Although the symptoms of C. perfringens food poisoning are attributable largely to the action of enterotoxins, these enterotoxins usually are formed in the gut after ingestion of the organisms. Ingestion of preformed toxin results only in diarrhea if gastric acidity has been neutralized. The enterotoxin formed in vivo is a 35-kd polypeptide that is heat and acid labile and is inactivated by some proteolytic enzymes. The enterotoxin gene cpe can be used to detect illness-causing strains. The toxin inhibits absorption of glucose and secretion of water, sodium, and chloride, and it strips the epithelium of villous tips. The in vitro cytotoxic effect is similar to that of Shigella toxin but differs from that of cholera or E. coli enterotoxins. Adenyl cyclase appears not to be involved in the mediation of C. perfringens toxin activity. The resultant gastroenteritis has components of secretory and inflammatory diarrhea.
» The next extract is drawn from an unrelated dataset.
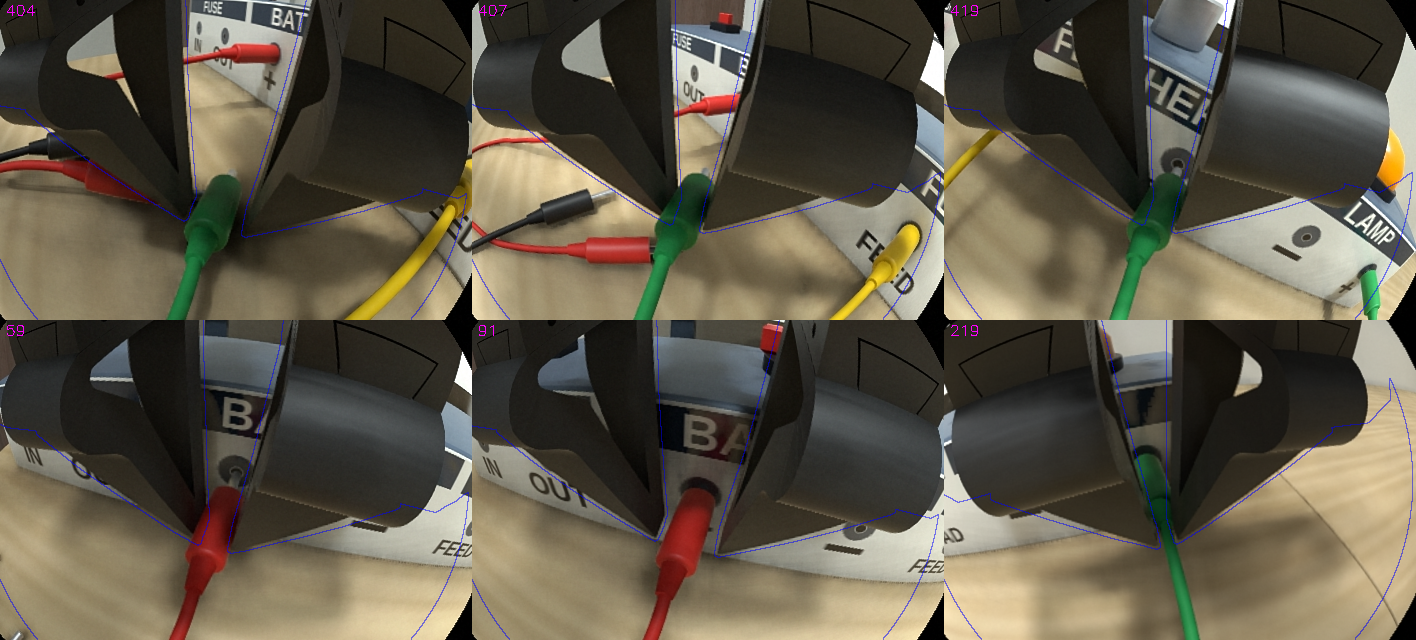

C. perfringens food poisoning is an acute, self-limiting diarrheal illness with an onset 6–24 hours after consumption of contaminated food. Crampy abdominal pain commonly accompanies watery diarrhea, which does not contain blood or mucus. Fever, nausea, and vomiting occur rarely. The duration of disease is commonly <24 hours, and medical intervention usually is not warranted or sought, except in the case of outbreaks. Making the distinction between food poisoning caused by C. perfringens and that caused by Bacillus cereus is difficult.

Differentiating this acute diarrheal disease from the numerous other viral, bacterial, and toxic causes of diarrhea on clinical grounds can be difficult unless an outbreak has occurred. The absence of fever, nausea, vomiting, and blood or mucus in stools in a patient with C. perfringens diarrhea makes Salmonella , Shigella , Campylobacter , Yersinia , and rotavirus infection unlikely. The duration of infection caused by these pathogens usually is more prolonged than C. perfringens food poisoning. The diagnosis can be confirmed only by isolation of large quantities of C. perfringens from the suspect food (>10 ⁶ colony-forming units/g) and the patient’s fecal samples. The enterotoxin can be detected using a cytopathic toxin neutralization assay, latex agglutination, or enzyme immunoassays. However, this approach is not useful in clinical diagnosis.